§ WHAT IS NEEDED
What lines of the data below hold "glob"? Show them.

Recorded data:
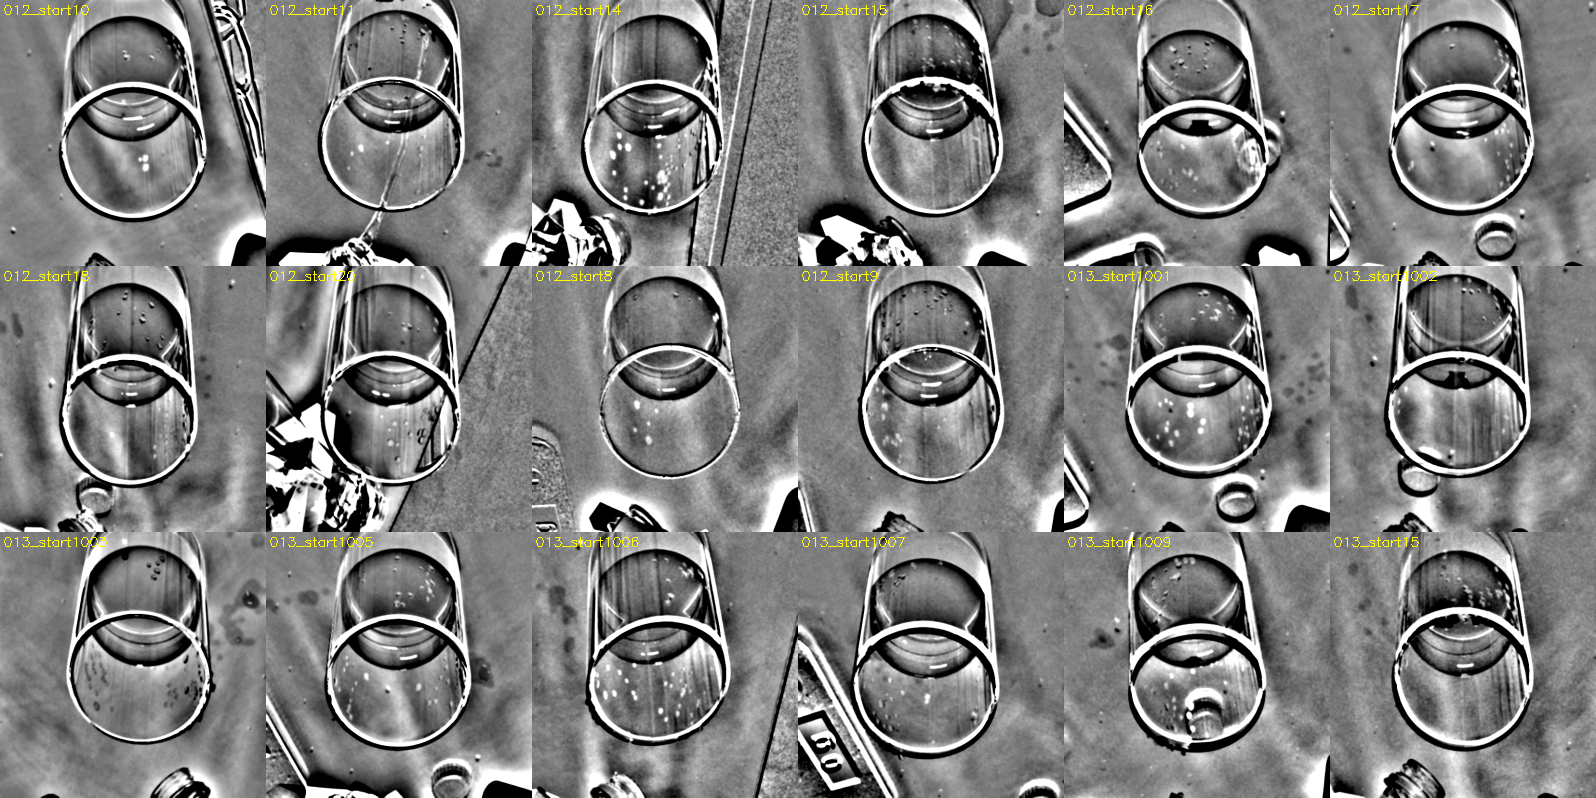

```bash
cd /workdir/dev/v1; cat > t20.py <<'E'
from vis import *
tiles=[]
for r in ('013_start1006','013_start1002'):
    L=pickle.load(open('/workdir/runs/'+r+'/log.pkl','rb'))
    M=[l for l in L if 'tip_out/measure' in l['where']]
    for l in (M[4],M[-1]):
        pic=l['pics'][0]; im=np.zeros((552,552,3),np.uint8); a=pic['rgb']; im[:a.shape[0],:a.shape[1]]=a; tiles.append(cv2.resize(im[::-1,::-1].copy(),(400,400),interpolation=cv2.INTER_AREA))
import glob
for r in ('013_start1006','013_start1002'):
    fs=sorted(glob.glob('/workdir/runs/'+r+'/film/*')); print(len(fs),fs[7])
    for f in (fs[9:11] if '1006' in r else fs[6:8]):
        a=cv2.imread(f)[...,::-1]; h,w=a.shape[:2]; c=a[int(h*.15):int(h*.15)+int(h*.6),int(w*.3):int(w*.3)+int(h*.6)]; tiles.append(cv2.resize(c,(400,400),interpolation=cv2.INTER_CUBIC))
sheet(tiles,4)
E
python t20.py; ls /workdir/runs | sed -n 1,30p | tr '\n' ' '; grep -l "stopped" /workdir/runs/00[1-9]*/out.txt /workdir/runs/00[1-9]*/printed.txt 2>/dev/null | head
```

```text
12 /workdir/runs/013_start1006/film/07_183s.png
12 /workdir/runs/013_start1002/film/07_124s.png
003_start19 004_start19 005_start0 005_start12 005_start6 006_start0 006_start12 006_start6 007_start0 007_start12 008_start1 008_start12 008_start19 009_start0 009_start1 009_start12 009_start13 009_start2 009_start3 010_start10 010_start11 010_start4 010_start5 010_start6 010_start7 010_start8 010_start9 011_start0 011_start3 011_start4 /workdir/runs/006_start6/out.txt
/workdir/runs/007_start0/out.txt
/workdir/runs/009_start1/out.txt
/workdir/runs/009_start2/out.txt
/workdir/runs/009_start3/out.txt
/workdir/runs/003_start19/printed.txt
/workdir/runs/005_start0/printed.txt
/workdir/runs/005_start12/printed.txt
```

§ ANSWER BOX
import glob
    fs=sorted(glob.glob('/workdir/runs/'+r+'/film/*')); print(len(fs),fs[7])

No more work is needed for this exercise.